Я устало оперлась на холодный край раковины. Руки дрожали, и с каждым вдохом эта дрожь все усиливалась. Пережитое навалилась на меня со всей силой, тяжким грузом придавливая к земле. А из горла рвались рыдания.
Эбигейл была мертва. Артур Блейк был мертв. Скай лежал в лазарете. Голодный Драг сидел в загоне, скованный двумя арканами. Вся академия голодала.
И все по моей вине. По моей глупости.
Я отошла к стене и сползла вниз по холодному кафелю. Уселась прямо на пол, чувствуя, как к горлу подкатывает истерика. Груз вины и бремя ответственности так сильно давили на плечи, что невозможно было подняться. Хотелось просто распластаться по земле и никогда не вставать. Стать ее частью. Незначимой, незаметной пылинкой, до которой никому нет дела.
В глазах нестерпимо защипало, и через секунду соленые слезы покатились по щекам. Капли падали вниз с подбородка. Впитывались в воротник белой ученической рубашки. Сейчас я была не в силах их удержать. И радовалась, что вокруг никого нет. Что все студенты отправились на обед, и никто не мог меня видеть.
Я не знала, как смотреть им в глаза. Не знала, как вернуться к учебе. Как заставить себя просто встать с этого холодного каменного пола и сделать хоть что-то.
Когда я узнала о смерти Эбби, я думала, что ничего хуже уже быть не может. Но нет. Оказывается, может. И, возможно, это было еще не самое дно…
Неожиданный громкий хлопок двери заставил повернуть голову и растереть по щекам мокрые слезы.
В уборную вошла Сирена. Кинула на меня косой взгляд и, брезгливо поджав губы, прошла к рукомойнику. Шум воды заглушил мои всхлипывания.
Мне не хотелось, чтобы одногруппница видела меня такой. А тем более – чтобы она как-то комментировала мой жалкий вид. Поэтому я отвернулась, согнула ноги в коленях и уложила на них руки, прикрывая зареванное лицо.
Шум воды стих. Я ждала, что девушка быстро уйдет и оставит меня в одиночестве. Но шагов было не слышно. Кажется, она не собиралась никуда уходить.
– Знаешь… Меня от тебя тошнит! – зло выплюнула Сирена.
Я подняла лицо и увидела, что девушка стоит прямо надо мной. И взгляд ее был еще яростнее, чем едкие слова.
– Так и будешь сидеть здесь и разводить нюни? Натворила дел и побежала рыдать в уголке?

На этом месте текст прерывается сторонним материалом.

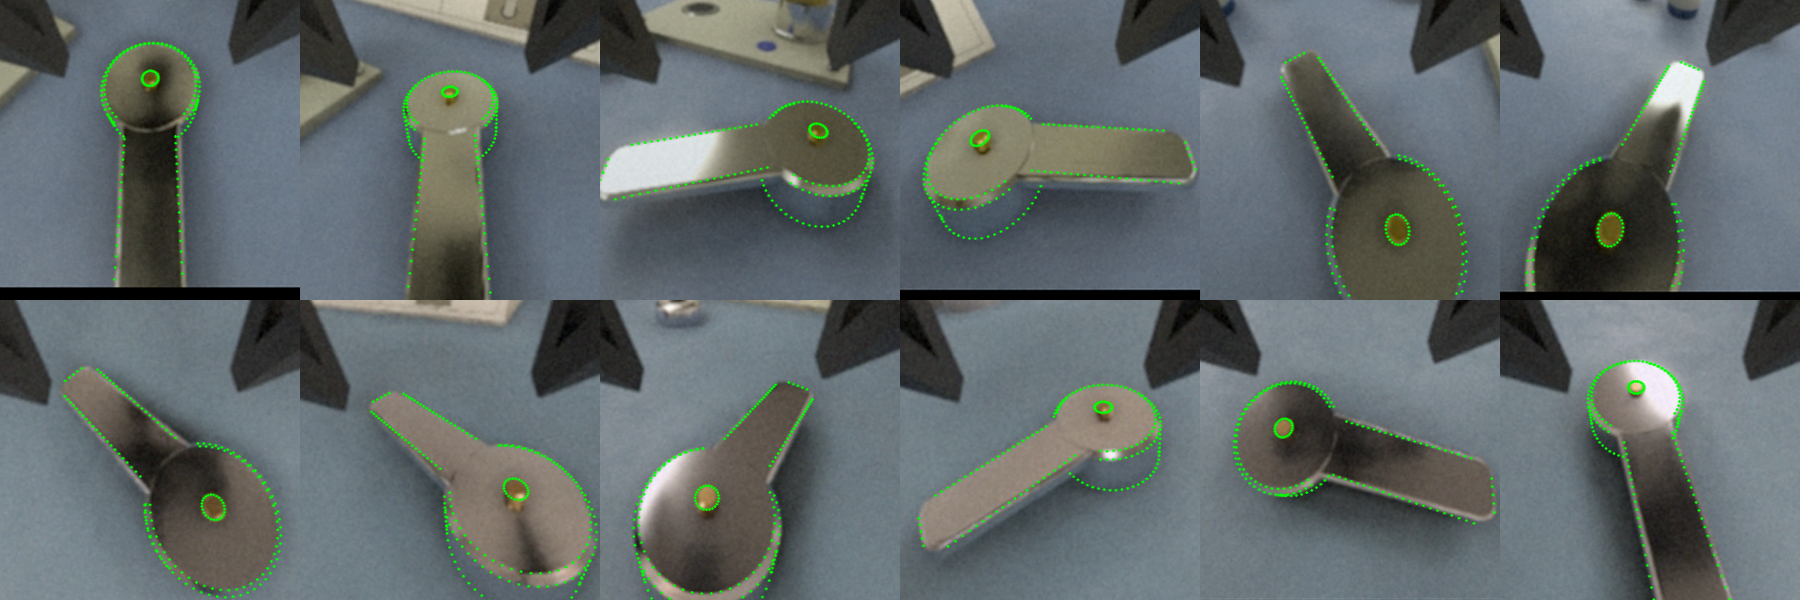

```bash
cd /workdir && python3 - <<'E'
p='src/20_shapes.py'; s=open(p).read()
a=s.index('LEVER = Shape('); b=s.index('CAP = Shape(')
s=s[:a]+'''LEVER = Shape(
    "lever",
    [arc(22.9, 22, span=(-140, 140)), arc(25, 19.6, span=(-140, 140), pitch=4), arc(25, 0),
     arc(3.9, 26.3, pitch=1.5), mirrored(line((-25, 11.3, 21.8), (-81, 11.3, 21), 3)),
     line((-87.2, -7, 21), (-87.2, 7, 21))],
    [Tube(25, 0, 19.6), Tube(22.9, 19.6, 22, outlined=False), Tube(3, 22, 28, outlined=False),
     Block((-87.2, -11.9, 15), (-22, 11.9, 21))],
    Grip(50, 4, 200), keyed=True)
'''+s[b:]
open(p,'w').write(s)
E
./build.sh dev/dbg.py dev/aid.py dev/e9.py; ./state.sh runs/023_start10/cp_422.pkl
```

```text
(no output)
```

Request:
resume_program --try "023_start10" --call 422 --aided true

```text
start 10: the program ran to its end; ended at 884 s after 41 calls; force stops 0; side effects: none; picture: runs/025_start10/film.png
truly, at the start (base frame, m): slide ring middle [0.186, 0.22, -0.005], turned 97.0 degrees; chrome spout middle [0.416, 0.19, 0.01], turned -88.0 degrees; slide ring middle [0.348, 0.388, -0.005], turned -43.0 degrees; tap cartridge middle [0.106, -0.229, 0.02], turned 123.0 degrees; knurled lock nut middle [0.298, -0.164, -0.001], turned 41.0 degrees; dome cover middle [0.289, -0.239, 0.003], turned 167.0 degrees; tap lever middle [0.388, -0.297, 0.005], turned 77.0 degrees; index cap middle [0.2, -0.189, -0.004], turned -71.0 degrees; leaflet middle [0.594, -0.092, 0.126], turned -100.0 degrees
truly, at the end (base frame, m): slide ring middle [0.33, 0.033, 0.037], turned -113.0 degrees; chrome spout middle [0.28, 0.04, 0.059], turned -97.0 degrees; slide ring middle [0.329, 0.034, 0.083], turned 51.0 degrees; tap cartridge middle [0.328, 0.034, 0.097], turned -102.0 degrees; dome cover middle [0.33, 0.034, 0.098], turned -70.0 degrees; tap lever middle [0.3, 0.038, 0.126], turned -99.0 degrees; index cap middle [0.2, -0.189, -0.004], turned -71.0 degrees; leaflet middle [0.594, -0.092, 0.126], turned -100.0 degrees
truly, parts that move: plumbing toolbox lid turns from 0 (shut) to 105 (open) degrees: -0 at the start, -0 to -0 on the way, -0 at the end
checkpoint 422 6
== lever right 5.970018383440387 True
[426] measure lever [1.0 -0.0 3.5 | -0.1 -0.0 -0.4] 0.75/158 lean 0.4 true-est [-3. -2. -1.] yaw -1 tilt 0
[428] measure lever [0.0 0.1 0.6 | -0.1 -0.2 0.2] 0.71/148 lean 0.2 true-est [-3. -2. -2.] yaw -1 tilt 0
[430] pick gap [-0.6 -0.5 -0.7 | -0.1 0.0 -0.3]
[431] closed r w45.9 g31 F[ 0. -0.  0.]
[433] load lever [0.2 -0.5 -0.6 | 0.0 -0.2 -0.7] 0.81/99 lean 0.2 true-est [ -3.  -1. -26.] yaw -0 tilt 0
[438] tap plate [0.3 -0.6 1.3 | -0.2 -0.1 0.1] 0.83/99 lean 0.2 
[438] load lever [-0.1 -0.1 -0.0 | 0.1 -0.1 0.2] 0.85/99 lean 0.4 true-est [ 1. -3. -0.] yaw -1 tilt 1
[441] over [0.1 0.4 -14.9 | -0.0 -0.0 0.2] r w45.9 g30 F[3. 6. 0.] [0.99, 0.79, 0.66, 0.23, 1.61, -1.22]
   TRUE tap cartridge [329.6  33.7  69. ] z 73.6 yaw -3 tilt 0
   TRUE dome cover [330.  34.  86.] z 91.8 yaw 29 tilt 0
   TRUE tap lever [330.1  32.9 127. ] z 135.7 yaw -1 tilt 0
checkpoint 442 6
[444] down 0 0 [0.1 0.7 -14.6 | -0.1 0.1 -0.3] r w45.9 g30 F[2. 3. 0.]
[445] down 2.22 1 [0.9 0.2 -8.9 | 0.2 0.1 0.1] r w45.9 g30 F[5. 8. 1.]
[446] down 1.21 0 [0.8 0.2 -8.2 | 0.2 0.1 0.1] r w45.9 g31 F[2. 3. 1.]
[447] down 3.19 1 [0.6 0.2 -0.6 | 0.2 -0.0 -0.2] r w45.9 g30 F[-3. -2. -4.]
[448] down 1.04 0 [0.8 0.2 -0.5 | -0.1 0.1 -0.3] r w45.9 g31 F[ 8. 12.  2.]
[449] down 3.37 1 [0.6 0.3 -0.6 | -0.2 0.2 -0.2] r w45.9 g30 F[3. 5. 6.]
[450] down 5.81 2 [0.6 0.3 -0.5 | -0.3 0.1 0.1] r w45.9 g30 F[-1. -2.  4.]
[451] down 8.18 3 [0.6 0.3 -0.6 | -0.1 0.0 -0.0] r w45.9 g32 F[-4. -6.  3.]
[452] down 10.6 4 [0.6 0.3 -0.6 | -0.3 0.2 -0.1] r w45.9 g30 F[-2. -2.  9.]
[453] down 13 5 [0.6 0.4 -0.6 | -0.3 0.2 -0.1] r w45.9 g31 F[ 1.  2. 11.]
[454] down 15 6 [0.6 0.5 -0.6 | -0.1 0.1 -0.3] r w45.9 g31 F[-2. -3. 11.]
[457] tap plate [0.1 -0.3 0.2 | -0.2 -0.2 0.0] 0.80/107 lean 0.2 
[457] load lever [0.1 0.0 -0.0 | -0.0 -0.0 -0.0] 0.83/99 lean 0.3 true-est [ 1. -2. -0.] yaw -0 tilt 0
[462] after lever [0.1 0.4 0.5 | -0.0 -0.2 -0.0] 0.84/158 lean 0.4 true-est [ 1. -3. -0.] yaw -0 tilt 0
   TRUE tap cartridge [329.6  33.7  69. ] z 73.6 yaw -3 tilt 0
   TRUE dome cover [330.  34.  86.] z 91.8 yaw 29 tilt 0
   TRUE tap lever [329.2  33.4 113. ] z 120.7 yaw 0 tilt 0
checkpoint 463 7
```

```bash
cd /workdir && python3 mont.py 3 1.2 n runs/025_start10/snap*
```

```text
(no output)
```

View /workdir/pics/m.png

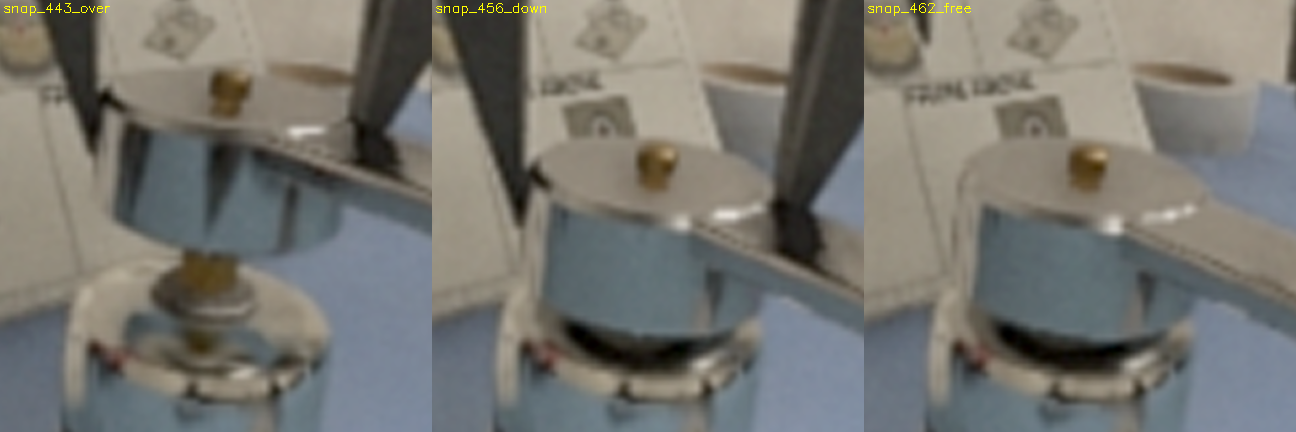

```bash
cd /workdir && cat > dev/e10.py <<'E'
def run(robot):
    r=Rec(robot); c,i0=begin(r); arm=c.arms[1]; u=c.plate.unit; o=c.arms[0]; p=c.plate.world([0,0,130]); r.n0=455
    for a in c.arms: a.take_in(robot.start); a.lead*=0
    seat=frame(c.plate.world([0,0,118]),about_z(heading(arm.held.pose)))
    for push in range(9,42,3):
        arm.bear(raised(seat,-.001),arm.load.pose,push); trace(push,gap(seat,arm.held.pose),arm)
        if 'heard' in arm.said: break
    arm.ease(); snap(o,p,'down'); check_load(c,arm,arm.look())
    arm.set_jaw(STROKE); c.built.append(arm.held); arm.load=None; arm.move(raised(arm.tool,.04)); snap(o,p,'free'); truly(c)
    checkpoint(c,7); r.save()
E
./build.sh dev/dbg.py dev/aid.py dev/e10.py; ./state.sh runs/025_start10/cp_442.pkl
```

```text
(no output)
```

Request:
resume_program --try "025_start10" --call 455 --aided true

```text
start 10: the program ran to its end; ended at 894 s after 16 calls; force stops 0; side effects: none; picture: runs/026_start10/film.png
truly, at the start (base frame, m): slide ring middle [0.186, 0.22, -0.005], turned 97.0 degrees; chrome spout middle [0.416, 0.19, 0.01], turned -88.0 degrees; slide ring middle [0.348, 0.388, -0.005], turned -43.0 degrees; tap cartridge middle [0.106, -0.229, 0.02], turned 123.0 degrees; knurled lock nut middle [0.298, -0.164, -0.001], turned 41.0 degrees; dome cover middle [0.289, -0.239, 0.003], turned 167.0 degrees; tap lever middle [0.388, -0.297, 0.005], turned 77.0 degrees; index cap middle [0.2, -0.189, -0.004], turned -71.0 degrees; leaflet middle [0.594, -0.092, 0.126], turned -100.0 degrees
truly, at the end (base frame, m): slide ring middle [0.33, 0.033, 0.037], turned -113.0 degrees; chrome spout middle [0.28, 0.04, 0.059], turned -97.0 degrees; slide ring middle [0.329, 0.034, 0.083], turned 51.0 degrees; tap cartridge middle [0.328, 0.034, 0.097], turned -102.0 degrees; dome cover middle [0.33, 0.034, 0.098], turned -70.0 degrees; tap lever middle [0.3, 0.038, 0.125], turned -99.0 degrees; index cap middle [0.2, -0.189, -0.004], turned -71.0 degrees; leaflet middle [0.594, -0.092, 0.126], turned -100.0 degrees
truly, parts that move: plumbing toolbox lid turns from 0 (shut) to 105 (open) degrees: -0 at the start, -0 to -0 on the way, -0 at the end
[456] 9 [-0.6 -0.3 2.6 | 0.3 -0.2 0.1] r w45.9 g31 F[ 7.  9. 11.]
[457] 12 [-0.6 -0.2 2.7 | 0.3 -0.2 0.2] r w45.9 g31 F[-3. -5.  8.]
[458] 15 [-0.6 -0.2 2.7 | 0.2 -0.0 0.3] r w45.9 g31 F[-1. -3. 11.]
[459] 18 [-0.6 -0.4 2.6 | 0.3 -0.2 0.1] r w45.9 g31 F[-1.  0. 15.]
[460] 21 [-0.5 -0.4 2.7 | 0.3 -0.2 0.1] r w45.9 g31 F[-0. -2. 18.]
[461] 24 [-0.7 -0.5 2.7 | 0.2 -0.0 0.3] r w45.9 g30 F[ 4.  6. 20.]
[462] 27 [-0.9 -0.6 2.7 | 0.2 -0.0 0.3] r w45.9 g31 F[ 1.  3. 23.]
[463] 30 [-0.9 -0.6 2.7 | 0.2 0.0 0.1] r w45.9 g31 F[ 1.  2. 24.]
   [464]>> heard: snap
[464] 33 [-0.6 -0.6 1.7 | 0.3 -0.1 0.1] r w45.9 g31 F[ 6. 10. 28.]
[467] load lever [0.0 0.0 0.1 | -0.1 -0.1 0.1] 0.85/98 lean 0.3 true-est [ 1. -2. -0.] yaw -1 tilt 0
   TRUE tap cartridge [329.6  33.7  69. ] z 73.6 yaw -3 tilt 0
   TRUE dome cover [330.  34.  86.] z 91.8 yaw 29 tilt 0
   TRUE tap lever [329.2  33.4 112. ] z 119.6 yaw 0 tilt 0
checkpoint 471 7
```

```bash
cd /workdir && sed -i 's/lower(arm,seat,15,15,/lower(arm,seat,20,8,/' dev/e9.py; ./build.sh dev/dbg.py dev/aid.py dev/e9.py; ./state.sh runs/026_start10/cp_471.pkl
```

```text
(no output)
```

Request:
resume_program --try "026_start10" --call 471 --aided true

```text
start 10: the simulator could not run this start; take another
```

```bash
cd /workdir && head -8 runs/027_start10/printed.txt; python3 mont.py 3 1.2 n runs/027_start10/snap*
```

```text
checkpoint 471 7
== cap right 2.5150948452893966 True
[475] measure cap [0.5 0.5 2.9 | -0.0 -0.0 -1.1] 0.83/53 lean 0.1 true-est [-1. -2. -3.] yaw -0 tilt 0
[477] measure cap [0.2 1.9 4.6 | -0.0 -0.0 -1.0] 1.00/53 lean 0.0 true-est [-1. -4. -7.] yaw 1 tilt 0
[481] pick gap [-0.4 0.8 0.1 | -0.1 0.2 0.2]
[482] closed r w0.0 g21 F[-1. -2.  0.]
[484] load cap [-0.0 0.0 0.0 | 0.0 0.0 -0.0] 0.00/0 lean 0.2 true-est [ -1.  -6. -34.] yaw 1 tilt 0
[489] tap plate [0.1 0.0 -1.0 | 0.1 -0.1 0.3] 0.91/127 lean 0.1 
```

Я сжала зубы. Слезы по-прежнему катились из глаз. Но я не позволила себе издать ни звука.
– И что он в тебе нашел? Слабачка!
В ее взгляде было столько неприязни, столько ненависти, что меня окатило ледяной волной. Даже слезы перестали катиться по подбородку, застыв в уголках глаз.
– Лучше бы тебя отчислили! Или вовсе не принимали в Маджериум! Загонщица хренова!
Девушка резко развернулась, собираясь уйти. Но в последний момент остановилась. Застыла на пороге, вцепившись в косяк двери.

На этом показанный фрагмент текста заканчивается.